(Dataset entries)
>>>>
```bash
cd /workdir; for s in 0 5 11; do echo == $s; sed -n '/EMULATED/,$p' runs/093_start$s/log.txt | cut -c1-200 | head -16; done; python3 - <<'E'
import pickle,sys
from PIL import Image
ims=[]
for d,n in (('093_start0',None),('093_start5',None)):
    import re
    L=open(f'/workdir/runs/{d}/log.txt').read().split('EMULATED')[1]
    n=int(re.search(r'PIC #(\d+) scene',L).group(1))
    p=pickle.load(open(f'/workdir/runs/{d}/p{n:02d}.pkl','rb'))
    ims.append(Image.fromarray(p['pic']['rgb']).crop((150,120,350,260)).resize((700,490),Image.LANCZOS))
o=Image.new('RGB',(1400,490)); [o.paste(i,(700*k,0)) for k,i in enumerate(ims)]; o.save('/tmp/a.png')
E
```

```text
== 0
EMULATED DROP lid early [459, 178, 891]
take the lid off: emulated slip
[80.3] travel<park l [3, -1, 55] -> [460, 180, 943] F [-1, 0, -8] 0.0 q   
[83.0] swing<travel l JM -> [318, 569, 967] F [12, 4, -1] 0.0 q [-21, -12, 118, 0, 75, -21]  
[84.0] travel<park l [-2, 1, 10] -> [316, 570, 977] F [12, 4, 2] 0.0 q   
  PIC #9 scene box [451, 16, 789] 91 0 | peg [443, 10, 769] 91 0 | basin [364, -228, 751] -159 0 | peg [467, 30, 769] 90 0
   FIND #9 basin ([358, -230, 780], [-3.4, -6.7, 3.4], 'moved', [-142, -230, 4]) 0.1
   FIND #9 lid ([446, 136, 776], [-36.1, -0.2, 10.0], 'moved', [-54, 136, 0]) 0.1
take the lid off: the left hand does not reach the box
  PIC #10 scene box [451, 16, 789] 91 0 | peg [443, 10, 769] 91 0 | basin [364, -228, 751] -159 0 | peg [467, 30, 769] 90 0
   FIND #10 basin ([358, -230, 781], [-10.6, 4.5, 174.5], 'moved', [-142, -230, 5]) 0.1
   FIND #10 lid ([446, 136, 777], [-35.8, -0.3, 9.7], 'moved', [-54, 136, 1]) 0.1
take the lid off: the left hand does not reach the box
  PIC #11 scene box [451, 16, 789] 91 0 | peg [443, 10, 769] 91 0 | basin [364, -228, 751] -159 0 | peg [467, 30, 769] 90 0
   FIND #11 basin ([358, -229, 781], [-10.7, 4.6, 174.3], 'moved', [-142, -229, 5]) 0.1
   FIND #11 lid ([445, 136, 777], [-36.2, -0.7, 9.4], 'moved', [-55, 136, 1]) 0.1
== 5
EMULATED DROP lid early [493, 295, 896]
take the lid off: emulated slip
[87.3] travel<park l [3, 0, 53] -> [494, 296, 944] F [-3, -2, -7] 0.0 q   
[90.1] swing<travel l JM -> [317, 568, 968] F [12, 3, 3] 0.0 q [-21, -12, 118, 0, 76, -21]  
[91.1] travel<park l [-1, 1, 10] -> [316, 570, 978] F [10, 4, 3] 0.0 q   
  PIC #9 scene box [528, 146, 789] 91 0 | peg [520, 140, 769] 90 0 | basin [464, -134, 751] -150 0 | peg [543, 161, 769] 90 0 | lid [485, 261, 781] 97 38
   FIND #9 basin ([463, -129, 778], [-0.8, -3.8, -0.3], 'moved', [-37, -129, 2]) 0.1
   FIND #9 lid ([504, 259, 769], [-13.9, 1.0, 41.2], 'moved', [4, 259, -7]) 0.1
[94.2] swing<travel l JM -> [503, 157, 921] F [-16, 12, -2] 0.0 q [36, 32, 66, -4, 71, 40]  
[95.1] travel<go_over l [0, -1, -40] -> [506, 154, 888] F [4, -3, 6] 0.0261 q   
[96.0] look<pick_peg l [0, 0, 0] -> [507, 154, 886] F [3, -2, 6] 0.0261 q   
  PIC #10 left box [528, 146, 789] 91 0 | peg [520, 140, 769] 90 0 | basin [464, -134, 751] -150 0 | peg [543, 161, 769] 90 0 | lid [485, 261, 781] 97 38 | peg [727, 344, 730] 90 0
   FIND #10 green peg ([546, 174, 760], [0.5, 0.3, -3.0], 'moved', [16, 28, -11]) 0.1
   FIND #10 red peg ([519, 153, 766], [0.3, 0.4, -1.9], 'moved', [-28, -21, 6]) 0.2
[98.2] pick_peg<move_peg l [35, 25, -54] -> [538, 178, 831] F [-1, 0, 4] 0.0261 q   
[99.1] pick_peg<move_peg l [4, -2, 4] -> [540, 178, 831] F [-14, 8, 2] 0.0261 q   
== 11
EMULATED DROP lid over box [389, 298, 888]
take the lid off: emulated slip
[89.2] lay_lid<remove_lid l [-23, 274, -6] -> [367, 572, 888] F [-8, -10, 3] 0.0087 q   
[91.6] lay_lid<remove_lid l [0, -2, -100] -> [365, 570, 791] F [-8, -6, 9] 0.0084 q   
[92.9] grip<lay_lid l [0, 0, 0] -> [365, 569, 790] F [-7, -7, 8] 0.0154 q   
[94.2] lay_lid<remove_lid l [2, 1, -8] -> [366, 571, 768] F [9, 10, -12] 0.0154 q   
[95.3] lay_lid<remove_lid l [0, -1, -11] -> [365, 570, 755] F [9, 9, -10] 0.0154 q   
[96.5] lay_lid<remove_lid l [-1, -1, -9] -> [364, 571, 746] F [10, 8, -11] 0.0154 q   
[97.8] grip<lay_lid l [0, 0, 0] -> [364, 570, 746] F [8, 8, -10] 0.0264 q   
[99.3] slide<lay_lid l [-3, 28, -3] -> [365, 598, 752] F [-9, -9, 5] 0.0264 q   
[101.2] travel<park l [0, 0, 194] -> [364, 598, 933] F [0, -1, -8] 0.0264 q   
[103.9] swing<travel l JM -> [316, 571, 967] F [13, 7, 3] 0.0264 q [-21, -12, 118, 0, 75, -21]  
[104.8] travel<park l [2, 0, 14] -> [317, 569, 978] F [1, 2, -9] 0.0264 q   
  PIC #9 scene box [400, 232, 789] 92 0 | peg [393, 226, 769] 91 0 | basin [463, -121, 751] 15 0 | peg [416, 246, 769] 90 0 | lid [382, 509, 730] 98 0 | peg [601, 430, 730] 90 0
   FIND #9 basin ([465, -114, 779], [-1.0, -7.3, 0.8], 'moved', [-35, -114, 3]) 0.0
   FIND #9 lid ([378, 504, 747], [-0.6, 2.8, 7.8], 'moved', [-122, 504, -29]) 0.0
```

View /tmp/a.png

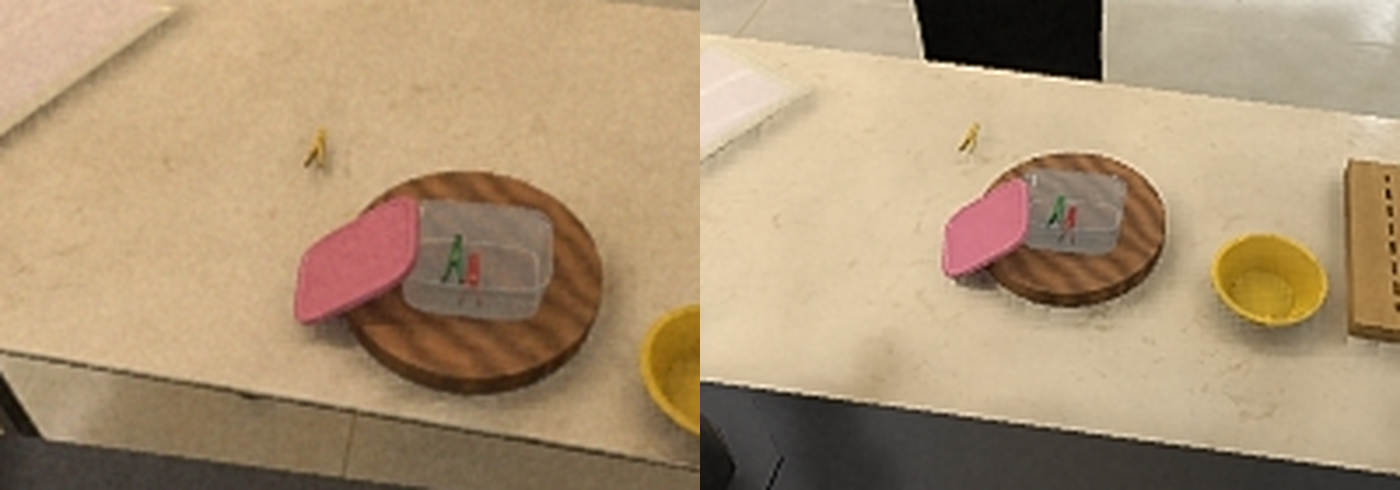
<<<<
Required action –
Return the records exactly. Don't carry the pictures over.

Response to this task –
```bash
cd /workdir; for s in 0 5 11; do echo == $s; sed -n '/EMULATED/,$p' runs/093_start$s/log.txt | cut -c1-200 | head -16; done; python3 - <<'E'
import pickle,sys
from PIL import Image
ims=[]
for d,n in (('093_start0',None),('093_start5',None)):
    import re
    L=open(f'/workdir/runs/{d}/log.txt').read().split('EMULATED')[1]
    n=int(re.search(r'PIC #(\d+) scene',L).group(1))
    p=pickle.load(open(f'/workdir/runs/{d}/p{n:02d}.pkl','rb'))
    ims.append(Image.fromarray(p['pic']['rgb']).crop((150,120,350,260)).resize((700,490),Image.LANCZOS))
o=Image.new('RGB',(1400,490)); [o.paste(i,(700*k,0)) for k,i in enumerate(ims)]; o.save('/tmp/a.png')
E
```

```text
== 0
EMULATED DROP lid early [459, 178, 891]
take the lid off: emulated slip
[80.3] travel<park l [3, -1, 55] -> [460, 180, 943] F [-1, 0, -8] 0.0 q   
[83.0] swing<travel l JM -> [318, 569, 967] F [12, 4, -1] 0.0 q [-21, -12, 118, 0, 75, -21]  
[84.0] travel<park l [-2, 1, 10] -> [316, 570, 977] F [12, 4, 2] 0.0 q   
  PIC #9 scene box [451, 16, 789] 91 0 | peg [443, 10, 769] 91 0 | basin [364, -228, 751] -159 0 | peg [467, 30, 769] 90 0
   FIND #9 basin ([358, -230, 780], [-3.4, -6.7, 3.4], 'moved', [-142, -230, 4]) 0.1
   FIND #9 lid ([446, 136, 776], [-36.1, -0.2, 10.0], 'moved', [-54, 136, 0]) 0.1
take the lid off: the left hand does not reach the box
  PIC #10 scene box [451, 16, 789] 91 0 | peg [443, 10, 769] 91 0 | basin [364, -228, 751] -159 0 | peg [467, 30, 769] 90 0
   FIND #10 basin ([358, -230, 781], [-10.6, 4.5, 174.5], 'moved', [-142, -230, 5]) 0.1
   FIND #10 lid ([446, 136, 777], [-35.8, -0.3, 9.7], 'moved', [-54, 136, 1]) 0.1
take the lid off: the left hand does not reach the box
  PIC #11 scene box [451, 16, 789] 91 0 | peg [443, 10, 769] 91 0 | basin [364, -228, 751] -159 0 | peg [467, 30, 769] 90 0
   FIND #11 basin ([358, -229, 781], [-10.7, 4.6, 174.3], 'moved', [-142, -229, 5]) 0.1
   FIND #11 lid ([445, 136, 777], [-36.2, -0.7, 9.4], 'moved', [-55, 136, 1]) 0.1
== 5
EMULATED DROP lid early [493, 295, 896]
take the lid off: emulated slip
[87.3] travel<park l [3, 0, 53] -> [494, 296, 944] F [-3, -2, -7] 0.0 q   
[90.1] swing<travel l JM -> [317, 568, 968] F [12, 3, 3] 0.0 q [-21, -12, 118, 0, 76, -21]  
[91.1] travel<park l [-1, 1, 10] -> [316, 570, 978] F [10, 4, 3] 0.0 q   
  PIC #9 scene box [528, 146, 789] 91 0 | peg [520, 140, 769] 90 0 | basin [464, -134, 751] -150 0 | peg [543, 161, 769] 90 0 | lid [485, 261, 781] 97 38
   FIND #9 basin ([463, -129, 778], [-0.8, -3.8, -0.3], 'moved', [-37, -129, 2]) 0.1
   FIND #9 lid ([504, 259, 769], [-13.9, 1.0, 41.2], 'moved', [4, 259, -7]) 0.1
[94.2] swing<travel l JM -> [503, 157, 921] F [-16, 12, -2] 0.0 q [36, 32, 66, -4, 71, 40]  
[95.1] travel<go_over l [0, -1, -40] -> [506, 154, 888] F [4, -3, 6] 0.0261 q   
[96.0] look<pick_peg l [0, 0, 0] -> [507, 154, 886] F [3, -2, 6] 0.0261 q   
  PIC #10 left box [528, 146, 789] 91 0 | peg [520, 140, 769] 90 0 | basin [464, -134, 751] -150 0 | peg [543, 161, 769] 90 0 | lid [485, 261, 781] 97 38 | peg [727, 344, 730] 90 0
   FIND #10 green peg ([546, 174, 760], [0.5, 0.3, -3.0], 'moved', [16, 28, -11]) 0.1
   FIND #10 red peg ([519, 153, 766], [0.3, 0.4, -1.9], 'moved', [-28, -21, 6]) 0.2
[98.2] pick_peg<move_peg l [35, 25, -54] -> [538, 178, 831] F [-1, 0, 4] 0.0261 q   
[99.1] pick_peg<move_peg l [4, -2, 4] -> [540, 178, 831] F [-14, 8, 2] 0.0261 q   
== 11
EMULATED DROP lid over box [389, 298, 888]
take the lid off: emulated slip
[89.2] lay_lid<remove_lid l [-23, 274, -6] -> [367, 572, 888] F [-8, -10, 3] 0.0087 q   
[91.6] lay_lid<remove_lid l [0, -2, -100] -> [365, 570, 791] F [-8, -6, 9] 0.0084 q   
[92.9] grip<lay_lid l [0, 0, 0] -> [365, 569, 790] F [-7, -7, 8] 0.0154 q   
[94.2] lay_lid<remove_lid l [2, 1, -8] -> [366, 571, 768] F [9, 10, -12] 0.0154 q   
[95.3] lay_lid<remove_lid l [0, -1, -11] -> [365, 570, 755] F [9, 9, -10] 0.0154 q   
[96.5] lay_lid<remove_lid l [-1, -1, -9] -> [364, 571, 746] F [10, 8, -11] 0.0154 q   
[97.8] grip<lay_lid l [0, 0, 0] -> [364, 570, 746] F [8, 8, -10] 0.0264 q   
[99.3] slide<lay_lid l [-3, 28, -3] -> [365, 598, 752] F [-9, -9, 5] 0.0264 q   
[101.2] travel<park l [0, 0, 194] -> [364, 598, 933] F [0, -1, -8] 0.0264 q   
[103.9] swing<travel l JM -> [316, 571, 967] F [13, 7, 3] 0.0264 q [-21, -12, 118, 0, 75, -21]  
[104.8] travel<park l [2, 0, 14] -> [317, 569, 978] F [1, 2, -9] 0.0264 q   
  PIC #9 scene box [400, 232, 789] 92 0 | peg [393, 226, 769] 91 0 | basin [463, -121, 751] 15 0 | peg [416, 246, 769] 90 0 | lid [382, 509, 730] 98 0 | peg [601, 430, 730] 90 0
   FIND #9 basin ([465, -114, 779], [-1.0, -7.3, 0.8], 'moved', [-35, -114, 3]) 0.0
   FIND #9 lid ([378, 504, 747], [-0.6, 2.8, 7.8], 'moved', [-122, 504, -29]) 0.0
```

View /tmp/a.png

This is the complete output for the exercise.